Analogously one defines the \(Q\)-derivative of the function \(f(x)\) at the point \(x\):

\[ f'_Q(x)=\lim_{h\to 0,\ h\in Q} \frac{f(x+h)-f(x)}{h}. \]

If the set \(Q\) is an interval containing zero, then \(Q\)-continuity and \(Q\)-differentiability are, respectively, ordinary continuity and differentiability.

It is clear that from the ordinary continuity or differentiability of a function at some point \(x\) there follows, respectively, \(Q\)-continuity or \(Q\)-differentiability at this point, whatever \(Q\) may be; the converse (for fixed \(Q\)) need not hold.

However, if it is assumed that \(Q\)-continuity or \(Q\)-differentiability of the function \(f(x)\) holds at every point of a set \(E \subset (a,b)\) of positive measure, then, under certain conditions imposed on \(Q\), it will follow from this that \(f(x)\) is ordinarily continuous or differentiable almost everywhere on \(E\).

Here it is assumed that for all \(x \in E\) the set \(Q\) is one and the same, i.e., continuity or differentiability is considered with respect to congruent sets.

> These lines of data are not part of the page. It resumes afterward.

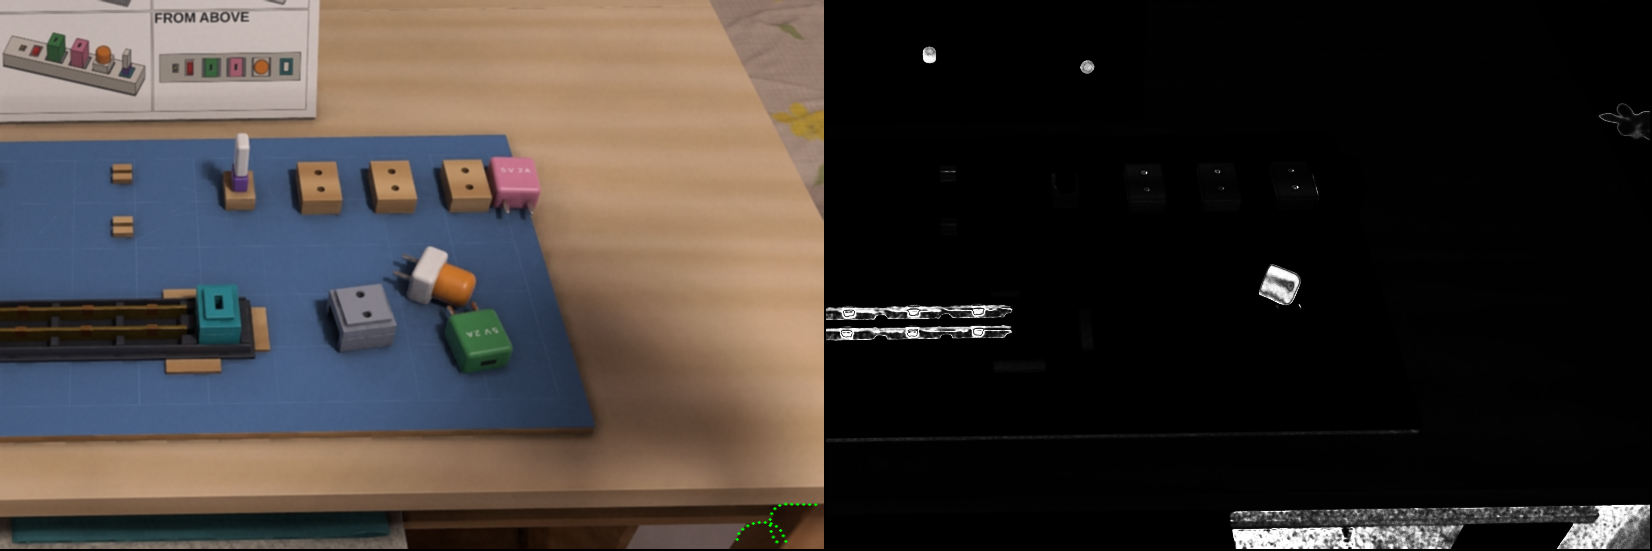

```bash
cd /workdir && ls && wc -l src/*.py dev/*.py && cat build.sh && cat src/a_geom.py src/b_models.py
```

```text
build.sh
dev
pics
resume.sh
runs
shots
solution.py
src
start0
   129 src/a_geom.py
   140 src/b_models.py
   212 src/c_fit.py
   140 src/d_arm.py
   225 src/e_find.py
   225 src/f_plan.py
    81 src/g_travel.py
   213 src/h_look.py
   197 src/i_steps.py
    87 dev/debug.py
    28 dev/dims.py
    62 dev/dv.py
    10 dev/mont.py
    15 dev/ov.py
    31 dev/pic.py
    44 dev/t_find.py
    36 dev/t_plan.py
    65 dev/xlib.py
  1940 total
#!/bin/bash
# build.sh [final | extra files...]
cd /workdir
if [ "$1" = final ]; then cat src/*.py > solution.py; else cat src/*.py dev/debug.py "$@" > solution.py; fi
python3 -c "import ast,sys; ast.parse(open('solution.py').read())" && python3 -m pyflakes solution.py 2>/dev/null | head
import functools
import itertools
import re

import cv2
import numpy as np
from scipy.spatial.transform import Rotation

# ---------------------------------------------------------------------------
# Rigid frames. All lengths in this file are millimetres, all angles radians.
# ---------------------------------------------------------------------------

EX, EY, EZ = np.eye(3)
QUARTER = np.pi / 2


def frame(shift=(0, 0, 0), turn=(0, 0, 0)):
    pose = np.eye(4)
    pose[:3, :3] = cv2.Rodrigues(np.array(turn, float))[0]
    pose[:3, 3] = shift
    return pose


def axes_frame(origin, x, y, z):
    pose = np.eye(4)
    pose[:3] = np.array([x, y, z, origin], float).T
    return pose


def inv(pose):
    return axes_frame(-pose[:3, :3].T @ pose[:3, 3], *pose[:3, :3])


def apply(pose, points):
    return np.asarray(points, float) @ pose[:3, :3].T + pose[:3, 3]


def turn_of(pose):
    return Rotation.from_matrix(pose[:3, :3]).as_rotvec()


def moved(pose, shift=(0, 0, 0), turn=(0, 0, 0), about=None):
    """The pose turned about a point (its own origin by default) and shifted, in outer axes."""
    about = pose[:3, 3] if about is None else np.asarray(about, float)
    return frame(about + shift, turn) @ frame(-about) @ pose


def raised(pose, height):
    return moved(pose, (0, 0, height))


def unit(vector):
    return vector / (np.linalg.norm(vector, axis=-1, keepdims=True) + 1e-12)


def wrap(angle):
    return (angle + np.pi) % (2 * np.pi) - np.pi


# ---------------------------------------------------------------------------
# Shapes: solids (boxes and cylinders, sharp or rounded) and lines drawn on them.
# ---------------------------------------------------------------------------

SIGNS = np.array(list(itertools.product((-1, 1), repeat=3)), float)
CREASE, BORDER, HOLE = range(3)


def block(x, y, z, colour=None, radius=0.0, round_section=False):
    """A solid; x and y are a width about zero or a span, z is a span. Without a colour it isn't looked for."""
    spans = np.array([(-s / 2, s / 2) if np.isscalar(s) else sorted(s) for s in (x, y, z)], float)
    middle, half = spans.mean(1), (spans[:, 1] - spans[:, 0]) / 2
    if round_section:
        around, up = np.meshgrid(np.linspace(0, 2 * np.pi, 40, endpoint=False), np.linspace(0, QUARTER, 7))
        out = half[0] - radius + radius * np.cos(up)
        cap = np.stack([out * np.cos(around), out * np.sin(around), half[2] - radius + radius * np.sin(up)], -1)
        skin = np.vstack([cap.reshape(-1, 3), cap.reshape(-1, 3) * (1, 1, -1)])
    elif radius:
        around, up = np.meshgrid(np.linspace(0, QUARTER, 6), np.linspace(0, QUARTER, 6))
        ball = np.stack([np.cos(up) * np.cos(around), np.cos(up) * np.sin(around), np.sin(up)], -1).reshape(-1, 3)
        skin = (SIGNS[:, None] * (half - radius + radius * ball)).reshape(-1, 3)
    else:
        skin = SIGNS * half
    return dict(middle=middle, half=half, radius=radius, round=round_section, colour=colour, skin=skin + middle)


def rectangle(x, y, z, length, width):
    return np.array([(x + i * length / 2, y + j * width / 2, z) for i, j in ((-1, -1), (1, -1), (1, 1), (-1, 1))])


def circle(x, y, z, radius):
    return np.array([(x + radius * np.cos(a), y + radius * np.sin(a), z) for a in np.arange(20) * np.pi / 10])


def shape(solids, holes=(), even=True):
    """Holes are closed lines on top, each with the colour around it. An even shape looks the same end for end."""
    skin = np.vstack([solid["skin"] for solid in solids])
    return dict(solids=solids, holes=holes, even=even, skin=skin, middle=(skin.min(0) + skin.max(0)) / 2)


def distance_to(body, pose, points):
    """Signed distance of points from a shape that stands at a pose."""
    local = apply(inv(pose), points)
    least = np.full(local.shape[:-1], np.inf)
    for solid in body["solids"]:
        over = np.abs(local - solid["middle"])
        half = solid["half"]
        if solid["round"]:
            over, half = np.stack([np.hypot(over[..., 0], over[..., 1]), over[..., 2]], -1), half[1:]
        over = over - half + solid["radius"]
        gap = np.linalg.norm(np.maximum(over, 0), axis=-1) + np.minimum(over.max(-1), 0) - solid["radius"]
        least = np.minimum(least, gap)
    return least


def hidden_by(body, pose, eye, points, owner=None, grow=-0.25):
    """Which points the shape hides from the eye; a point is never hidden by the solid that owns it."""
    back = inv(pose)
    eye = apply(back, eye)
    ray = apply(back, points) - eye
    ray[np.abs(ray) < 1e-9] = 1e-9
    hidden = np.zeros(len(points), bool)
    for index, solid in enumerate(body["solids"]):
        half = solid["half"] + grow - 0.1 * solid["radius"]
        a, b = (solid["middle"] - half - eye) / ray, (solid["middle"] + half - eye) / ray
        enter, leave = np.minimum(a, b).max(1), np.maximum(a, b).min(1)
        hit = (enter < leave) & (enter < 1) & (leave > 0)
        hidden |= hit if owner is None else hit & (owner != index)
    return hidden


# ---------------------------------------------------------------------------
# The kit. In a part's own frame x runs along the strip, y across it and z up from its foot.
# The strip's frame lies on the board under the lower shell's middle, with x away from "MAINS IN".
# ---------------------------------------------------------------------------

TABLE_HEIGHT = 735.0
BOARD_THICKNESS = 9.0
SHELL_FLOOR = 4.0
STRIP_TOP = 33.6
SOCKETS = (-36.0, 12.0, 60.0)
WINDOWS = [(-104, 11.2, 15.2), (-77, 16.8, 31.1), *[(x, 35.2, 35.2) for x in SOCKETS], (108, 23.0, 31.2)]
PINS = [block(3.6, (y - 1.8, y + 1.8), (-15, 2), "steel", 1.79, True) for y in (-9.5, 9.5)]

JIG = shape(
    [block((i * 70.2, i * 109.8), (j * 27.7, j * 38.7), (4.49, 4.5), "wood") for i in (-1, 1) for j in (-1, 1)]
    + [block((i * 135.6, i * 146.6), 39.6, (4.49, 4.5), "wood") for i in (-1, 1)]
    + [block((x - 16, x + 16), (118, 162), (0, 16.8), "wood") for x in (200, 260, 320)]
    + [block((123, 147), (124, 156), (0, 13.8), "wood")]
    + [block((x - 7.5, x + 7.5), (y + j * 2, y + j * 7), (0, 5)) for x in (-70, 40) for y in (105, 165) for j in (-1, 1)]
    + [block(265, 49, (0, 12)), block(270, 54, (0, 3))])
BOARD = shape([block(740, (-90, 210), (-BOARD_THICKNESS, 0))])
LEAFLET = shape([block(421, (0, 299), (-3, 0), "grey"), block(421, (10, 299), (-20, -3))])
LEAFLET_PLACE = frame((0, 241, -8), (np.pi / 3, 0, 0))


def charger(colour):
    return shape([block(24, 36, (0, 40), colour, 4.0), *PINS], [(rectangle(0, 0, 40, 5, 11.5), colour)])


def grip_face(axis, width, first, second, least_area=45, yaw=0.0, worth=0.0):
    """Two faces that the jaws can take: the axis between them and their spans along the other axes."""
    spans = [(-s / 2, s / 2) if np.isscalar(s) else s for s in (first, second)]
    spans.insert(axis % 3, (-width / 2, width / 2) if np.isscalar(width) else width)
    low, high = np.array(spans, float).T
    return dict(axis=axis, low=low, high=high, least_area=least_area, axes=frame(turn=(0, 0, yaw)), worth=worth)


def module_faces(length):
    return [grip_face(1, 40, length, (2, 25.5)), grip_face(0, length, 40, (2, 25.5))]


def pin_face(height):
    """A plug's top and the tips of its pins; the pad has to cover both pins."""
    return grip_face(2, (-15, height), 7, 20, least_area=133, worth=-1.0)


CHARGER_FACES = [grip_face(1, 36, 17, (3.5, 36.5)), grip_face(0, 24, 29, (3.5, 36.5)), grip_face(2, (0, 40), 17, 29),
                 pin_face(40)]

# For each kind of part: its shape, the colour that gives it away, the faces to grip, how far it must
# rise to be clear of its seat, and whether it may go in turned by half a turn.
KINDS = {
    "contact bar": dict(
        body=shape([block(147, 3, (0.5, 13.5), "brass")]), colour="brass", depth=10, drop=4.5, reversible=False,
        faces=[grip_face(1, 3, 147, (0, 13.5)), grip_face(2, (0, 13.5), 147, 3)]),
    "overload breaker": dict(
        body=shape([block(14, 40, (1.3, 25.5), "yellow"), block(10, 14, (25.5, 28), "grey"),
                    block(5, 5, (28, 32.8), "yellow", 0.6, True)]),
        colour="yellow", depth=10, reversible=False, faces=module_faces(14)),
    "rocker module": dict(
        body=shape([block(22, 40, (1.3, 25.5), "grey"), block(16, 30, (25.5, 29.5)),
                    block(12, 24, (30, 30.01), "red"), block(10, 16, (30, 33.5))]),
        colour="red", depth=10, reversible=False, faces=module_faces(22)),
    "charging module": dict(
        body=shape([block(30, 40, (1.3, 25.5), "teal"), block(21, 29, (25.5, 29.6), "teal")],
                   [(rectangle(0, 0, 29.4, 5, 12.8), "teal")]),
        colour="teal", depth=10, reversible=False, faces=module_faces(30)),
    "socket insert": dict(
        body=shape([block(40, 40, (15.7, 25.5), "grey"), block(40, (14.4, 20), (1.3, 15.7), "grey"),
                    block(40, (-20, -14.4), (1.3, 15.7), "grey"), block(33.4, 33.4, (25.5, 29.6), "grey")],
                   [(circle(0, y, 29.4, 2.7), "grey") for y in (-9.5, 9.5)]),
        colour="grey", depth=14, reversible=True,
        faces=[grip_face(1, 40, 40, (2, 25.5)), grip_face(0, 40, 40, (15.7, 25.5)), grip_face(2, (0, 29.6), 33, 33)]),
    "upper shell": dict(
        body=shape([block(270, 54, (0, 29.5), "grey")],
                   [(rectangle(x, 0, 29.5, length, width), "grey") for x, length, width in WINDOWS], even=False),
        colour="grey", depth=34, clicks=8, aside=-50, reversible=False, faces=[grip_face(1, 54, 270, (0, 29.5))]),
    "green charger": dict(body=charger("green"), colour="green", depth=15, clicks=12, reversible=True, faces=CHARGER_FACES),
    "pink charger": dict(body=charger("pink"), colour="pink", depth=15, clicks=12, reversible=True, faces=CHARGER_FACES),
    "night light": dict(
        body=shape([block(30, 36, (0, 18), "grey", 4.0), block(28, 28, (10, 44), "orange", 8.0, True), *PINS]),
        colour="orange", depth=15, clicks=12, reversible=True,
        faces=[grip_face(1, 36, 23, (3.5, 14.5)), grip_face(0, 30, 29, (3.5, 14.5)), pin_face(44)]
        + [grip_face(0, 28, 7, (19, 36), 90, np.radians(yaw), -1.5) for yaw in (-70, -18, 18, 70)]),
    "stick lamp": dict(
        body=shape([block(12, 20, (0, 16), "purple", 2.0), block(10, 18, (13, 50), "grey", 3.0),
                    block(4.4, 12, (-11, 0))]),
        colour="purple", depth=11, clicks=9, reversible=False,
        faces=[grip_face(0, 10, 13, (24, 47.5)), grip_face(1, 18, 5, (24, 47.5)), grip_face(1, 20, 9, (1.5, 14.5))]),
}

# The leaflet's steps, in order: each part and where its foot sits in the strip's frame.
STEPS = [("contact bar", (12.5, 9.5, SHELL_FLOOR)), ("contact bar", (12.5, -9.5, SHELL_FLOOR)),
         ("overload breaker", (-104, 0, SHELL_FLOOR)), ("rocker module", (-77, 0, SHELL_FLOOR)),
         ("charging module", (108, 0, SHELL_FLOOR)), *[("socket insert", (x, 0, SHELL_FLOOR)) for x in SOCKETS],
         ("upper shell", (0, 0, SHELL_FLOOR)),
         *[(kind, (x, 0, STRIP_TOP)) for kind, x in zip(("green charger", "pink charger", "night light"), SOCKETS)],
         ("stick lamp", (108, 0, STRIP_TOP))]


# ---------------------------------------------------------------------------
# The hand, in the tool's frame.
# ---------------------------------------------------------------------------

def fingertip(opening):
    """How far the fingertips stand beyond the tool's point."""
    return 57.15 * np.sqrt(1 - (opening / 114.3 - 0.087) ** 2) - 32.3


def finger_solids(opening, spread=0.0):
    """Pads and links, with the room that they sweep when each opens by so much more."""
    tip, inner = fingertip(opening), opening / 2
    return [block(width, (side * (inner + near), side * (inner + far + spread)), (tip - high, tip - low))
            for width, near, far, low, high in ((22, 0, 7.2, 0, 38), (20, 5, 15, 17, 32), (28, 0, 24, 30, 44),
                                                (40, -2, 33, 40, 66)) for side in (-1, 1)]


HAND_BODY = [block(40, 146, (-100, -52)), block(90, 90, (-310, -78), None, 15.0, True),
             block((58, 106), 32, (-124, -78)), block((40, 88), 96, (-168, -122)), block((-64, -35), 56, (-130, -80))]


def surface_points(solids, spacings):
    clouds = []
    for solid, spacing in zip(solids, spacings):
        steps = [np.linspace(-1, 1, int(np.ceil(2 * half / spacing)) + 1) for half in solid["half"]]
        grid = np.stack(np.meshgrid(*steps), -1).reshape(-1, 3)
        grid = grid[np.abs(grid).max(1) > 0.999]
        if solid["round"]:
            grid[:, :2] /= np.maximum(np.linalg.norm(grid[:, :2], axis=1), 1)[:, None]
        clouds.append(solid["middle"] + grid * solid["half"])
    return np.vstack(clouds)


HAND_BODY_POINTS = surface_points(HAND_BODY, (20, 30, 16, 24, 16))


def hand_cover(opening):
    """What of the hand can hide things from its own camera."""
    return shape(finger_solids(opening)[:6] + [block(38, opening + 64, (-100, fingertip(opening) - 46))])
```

We find a necessary and sufficient condition that must be imposed on the set \(Q\) (separately for continuity and differentiability) in order that the stated assertion be true.*

We introduce the following three classes of sets \(Q\) having zero as a limit point:

To class (A) we assign those sets \(Q\) which have positive measure in every neighborhood of zero, i.e.

\[ \operatorname{mes} Q\cdot(-\delta,\delta)>0 \]

for every \(\delta>0\).

* Some sufficient conditions (under strong restrictions imposed on \(Q\)) were obtained by us as a by-product in the paper \((^{1})\) (pp. 399, 411, 428).

In class (B) we place those sets \(Q\) that have positive lower density at zero, i.e.

\[ \lim_{\delta\to 0+}\frac{\operatorname{mes} Q\cdot(-\delta,\delta)}{2\delta}>0^{*}. \]

In class (C) we place those sets \(Q\) for which the closure \(\overline Q\) has positive lower density at zero, i.e.

\[ \lim_{\delta\to 0+}\frac{\operatorname{mes}\overline Q\cdot(-\delta,\delta)}{2\delta}>0. \]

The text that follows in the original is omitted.